On Thu, Jan 30, 2020 at 10:18 AM Alexis Hunt via agora-discussion
<agora-discussion@agoranomic.org> wrote:
> A fact is either a natural fact or a legal fact. A natural fact is a
> fact which is extrinsic to Agoran law, such as whether a message
> expresses a particular intent, or whether or not an entity is an
> organism. A legal fact is a fact which is intrinsic to Agoran law,
> such as the state of a rule-defined value. A legal fiction is a kind
> of legal fact which overrides other natural and/or legal facts. Legal
> fictions must be established explicitly.

I agree that it's not clear from this proto why we need to
differentiate natural facts from legal facts.  One potential reason I
can think of is that the rules can change legal facts, whereas they
can only paper over natural facts.  But the definition of legal
fiction here seems to pick the "paper over" approach regardless of the
subject.

> A legal fiction must be defined with respect to a specific point in
> time, or to a specific period of time, which CANNOT be in, or extend
> into, the future beyond its creation.

By analogy with the officeholder-despite-non-player example, if a
legal fiction is established that a second legal fiction exists
despite the point in time being in the future, does that state persist
until disturbed?

> A legal fiction's direct effects
> are retroactive to the time so specified, for which it operates
> notwithstanding any rule to the contrary. Beyond that time, its
> effects are limited to the natural consequences of its direct effects

Missing a period at the end of the paragraph.

What is a "direct effect"?  What is a "natural consequence"?

How complicated can the natural consequences be?  You establish later
that it can be something like "Michael Norish is the Registrar despite
not being a player".  Can the complexity be extended to effectively
amount to a rule, like "Michael Norrish CAN submit a proposal by
announcement, despite not being a player"?  If not, it should be more
clear why not.

Regardless, there should be an office responsible for tracking ongoing
"natural consequences" of (known) legal fictions.

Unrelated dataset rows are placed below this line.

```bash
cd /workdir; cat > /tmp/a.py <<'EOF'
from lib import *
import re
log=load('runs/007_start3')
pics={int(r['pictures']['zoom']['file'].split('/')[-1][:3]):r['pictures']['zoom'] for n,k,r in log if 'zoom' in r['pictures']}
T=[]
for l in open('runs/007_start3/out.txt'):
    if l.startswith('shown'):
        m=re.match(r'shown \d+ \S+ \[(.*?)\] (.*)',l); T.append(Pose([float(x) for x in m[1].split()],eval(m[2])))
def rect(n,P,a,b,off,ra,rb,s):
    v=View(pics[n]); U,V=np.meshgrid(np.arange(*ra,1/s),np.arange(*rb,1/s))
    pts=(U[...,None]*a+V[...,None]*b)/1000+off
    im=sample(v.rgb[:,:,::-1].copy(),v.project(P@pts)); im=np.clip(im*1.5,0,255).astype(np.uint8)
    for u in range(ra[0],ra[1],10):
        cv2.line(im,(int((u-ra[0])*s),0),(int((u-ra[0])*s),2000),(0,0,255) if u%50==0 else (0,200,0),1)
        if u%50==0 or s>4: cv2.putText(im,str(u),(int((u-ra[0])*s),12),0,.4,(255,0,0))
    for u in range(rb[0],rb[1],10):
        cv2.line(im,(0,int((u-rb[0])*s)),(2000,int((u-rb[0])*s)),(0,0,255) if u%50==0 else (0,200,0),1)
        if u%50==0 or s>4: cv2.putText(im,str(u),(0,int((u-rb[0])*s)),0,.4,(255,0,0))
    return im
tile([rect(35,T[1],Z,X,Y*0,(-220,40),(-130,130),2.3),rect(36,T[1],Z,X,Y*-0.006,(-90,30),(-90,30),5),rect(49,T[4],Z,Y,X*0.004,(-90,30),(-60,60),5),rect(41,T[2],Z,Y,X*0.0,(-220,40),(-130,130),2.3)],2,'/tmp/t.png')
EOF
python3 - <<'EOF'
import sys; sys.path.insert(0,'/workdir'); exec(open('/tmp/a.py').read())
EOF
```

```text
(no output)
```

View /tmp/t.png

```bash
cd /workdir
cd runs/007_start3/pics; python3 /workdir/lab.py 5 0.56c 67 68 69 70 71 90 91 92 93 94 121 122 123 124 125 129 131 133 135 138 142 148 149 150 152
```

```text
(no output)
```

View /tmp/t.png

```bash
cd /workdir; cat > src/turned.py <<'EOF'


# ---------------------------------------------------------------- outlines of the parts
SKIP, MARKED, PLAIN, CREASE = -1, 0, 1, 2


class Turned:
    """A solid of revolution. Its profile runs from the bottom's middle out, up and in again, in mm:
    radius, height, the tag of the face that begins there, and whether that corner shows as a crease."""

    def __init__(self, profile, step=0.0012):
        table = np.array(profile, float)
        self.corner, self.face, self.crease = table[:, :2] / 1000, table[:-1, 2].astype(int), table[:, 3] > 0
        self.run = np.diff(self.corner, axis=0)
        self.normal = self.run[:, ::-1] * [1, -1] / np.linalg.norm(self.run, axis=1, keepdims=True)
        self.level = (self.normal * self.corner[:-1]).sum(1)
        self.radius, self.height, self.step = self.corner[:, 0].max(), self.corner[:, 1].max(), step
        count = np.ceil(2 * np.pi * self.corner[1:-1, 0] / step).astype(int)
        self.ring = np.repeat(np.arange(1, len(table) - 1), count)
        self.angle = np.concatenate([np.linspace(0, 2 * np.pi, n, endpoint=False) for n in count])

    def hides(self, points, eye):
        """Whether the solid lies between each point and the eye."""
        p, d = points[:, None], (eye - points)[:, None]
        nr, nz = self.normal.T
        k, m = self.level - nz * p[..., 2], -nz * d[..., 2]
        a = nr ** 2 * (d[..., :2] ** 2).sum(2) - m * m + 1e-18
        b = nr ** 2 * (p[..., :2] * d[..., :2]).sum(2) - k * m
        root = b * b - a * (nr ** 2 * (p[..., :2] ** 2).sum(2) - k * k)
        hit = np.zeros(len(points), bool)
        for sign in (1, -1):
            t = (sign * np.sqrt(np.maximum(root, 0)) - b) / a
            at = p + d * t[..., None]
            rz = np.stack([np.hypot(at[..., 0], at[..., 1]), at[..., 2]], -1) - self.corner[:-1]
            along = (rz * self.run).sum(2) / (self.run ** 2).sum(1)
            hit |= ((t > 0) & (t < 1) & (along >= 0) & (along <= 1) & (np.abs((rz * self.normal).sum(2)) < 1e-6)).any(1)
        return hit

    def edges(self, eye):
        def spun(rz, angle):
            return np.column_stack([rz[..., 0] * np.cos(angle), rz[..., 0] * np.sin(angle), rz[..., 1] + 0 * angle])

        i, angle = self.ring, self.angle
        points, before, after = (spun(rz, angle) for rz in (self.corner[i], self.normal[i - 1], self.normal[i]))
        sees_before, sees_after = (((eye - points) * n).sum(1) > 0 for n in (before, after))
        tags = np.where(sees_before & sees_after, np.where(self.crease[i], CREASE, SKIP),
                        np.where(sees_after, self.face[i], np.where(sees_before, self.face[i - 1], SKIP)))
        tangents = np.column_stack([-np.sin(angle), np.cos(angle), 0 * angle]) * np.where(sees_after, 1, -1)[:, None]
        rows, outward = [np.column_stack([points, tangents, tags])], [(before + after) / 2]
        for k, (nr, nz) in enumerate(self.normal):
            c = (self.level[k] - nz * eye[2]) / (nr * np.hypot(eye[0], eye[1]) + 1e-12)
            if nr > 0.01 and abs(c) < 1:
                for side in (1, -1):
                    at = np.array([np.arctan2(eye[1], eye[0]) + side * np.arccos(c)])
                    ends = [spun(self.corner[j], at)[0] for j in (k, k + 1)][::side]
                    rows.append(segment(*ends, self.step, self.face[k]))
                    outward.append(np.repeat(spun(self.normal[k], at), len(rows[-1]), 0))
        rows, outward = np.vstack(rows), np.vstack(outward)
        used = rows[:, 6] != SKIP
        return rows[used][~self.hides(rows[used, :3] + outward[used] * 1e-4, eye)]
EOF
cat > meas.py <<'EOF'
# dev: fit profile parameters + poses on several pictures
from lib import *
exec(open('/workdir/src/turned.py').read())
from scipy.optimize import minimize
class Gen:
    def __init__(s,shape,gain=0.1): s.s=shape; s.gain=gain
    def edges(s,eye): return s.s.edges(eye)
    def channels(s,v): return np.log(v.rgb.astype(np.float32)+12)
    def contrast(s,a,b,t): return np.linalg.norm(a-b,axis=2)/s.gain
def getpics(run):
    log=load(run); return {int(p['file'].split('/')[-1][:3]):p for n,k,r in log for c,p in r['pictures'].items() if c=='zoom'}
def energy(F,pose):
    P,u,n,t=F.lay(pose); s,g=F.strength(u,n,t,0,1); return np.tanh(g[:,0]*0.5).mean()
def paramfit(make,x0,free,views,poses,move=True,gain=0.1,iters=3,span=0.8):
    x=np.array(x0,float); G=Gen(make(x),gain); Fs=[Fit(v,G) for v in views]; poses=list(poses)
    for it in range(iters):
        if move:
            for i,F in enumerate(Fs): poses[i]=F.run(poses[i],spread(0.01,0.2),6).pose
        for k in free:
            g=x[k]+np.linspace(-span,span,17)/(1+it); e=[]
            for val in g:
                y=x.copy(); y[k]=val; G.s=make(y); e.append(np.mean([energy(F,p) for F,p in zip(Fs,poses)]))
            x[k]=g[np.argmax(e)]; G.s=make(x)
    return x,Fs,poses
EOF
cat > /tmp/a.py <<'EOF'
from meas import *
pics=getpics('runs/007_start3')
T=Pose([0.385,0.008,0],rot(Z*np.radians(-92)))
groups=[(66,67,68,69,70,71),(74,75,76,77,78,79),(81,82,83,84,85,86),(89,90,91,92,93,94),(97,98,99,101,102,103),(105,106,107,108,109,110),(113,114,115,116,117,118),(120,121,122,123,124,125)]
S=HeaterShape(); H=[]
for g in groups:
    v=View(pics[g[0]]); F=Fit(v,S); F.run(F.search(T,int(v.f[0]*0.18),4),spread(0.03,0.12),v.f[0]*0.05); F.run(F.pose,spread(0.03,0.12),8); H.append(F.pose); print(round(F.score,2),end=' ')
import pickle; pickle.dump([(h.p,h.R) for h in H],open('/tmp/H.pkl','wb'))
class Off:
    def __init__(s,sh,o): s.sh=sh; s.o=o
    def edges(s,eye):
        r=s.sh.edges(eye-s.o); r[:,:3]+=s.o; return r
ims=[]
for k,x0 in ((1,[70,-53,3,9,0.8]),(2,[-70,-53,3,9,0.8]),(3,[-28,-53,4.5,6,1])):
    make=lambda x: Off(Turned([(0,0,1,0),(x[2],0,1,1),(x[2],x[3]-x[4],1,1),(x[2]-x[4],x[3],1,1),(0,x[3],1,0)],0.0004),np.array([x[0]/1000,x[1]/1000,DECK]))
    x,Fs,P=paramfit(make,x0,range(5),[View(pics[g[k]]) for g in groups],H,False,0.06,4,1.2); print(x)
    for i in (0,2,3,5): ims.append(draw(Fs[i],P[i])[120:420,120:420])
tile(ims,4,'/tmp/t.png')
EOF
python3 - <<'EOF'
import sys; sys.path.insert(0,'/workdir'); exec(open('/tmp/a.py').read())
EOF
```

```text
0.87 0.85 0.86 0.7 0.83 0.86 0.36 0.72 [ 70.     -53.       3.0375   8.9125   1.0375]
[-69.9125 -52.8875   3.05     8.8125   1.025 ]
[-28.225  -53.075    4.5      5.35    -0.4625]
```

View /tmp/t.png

> A legal fiction does not operate retroactively prior to the specified
> time, nor does it reason backwards to affect the preconditions for the
> state it specifies. Thus, it CAN cause result in a state which would

Extraneous "cause".

> otherwise be IMPOSSIBLE to have attained under the rules at the time.
> Such an impossible state CAN persist beyond the time of effect,
> provided that nothing occurs or has occurred since to disturb it.

"occurs or has occurred" is redundant; pick a tense.

CAN is probably the wrong term here and elsewhere: what does it mean
exactly that "attempts to perform the described action are
successful"?  (Under your other proto, could any person cause an
impossible state to persist beyond the time of effect with Agoran
Consent?  You can't say it's not an action, since it says "action"
right in the definition.)  I'd just say that the state does persist
beyond the time of effect.

> [I would love to be more clear with the last sentence, but I do not
> want to be because either way could have bad effects. If we become too
> sensitive to definition changes, then they could cause massive
> unwinding of legal fictions. But if we are too strict, then
> redefinition of terms could cause previous legal fictions to propagate
> in an undesirable manner. And I tried to think of an interpretive
> guide based on the actual effect of a legal fiction relative to an
> underlying fact, in the manner similar to focusing on the ratio
> decendi of a judgment, but that undermines the idea that legal
> fictions created by mechanisms like ratification are intended to
> eliminate the need to look at the underlying facts.]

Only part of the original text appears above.